Primary Hyperoxaluria Type 1 - PubMed
3 days ago
- #Kidney Disease
- #Genetic Disorder
- #Primary Hyperoxaluria
- Primary Hyperoxaluria Type 1 (PH1) is caused by a deficiency of the liver enzyme alanine-glyoxylate aminotransferase (AGT), leading to excessive oxalate production.
- PH1 presents in infancy (10%), childhood/adolescence (70%), or adulthood (20%), with symptoms including nephrolithiasis and nephrocalcinosis.
- Untreated PH1 progresses to chronic kidney disease (CKD) and systemic oxalosis, affecting bones, heart, and retina, potentially leading to death.
- Diagnosis involves detecting high urinary oxalate levels and identifying biallelic pathogenic variants in the AGXT gene.
- Treatment includes pyridoxine for responsive AGXT variants, RNAi therapeutics (lumasiran, nedosiran), and liver transplantation.

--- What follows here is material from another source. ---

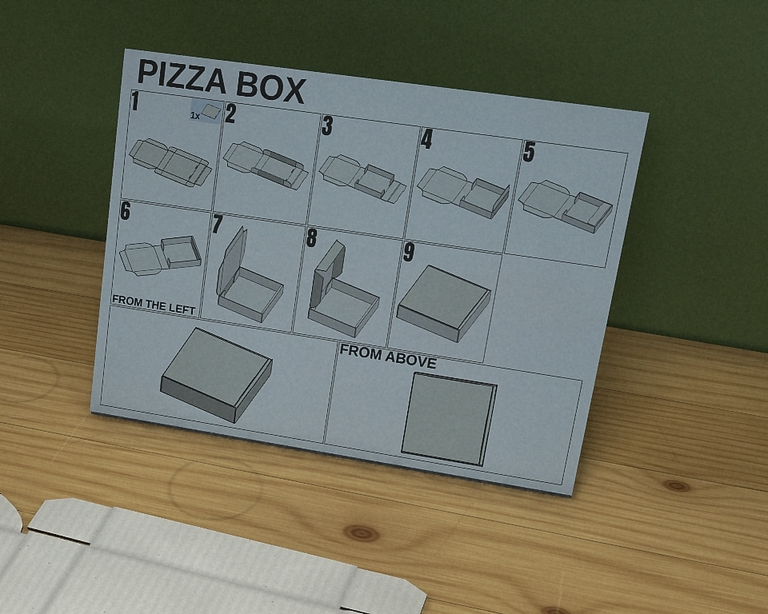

- Supportive care focuses on reducing stone formation, preserving kidney function, and may require dialysis or kidney transplantation.
- Lifelong surveillance is necessary to monitor kidney function, urine oxalate levels, and signs of systemic oxalosis.
- Avoid volume depletion, high oxalate foods, excessive vitamin C, and nephrotoxic drugs.
- Family screening is recommended due to intrafamilial variability and the availability of effective treatments.
- Pregnancy in PH1 requires close monitoring, with caution advised regarding the use of RNAi therapeutics.
- PH1 is inherited in an autosomal recessive manner, with genetic counseling recommended for at-risk families.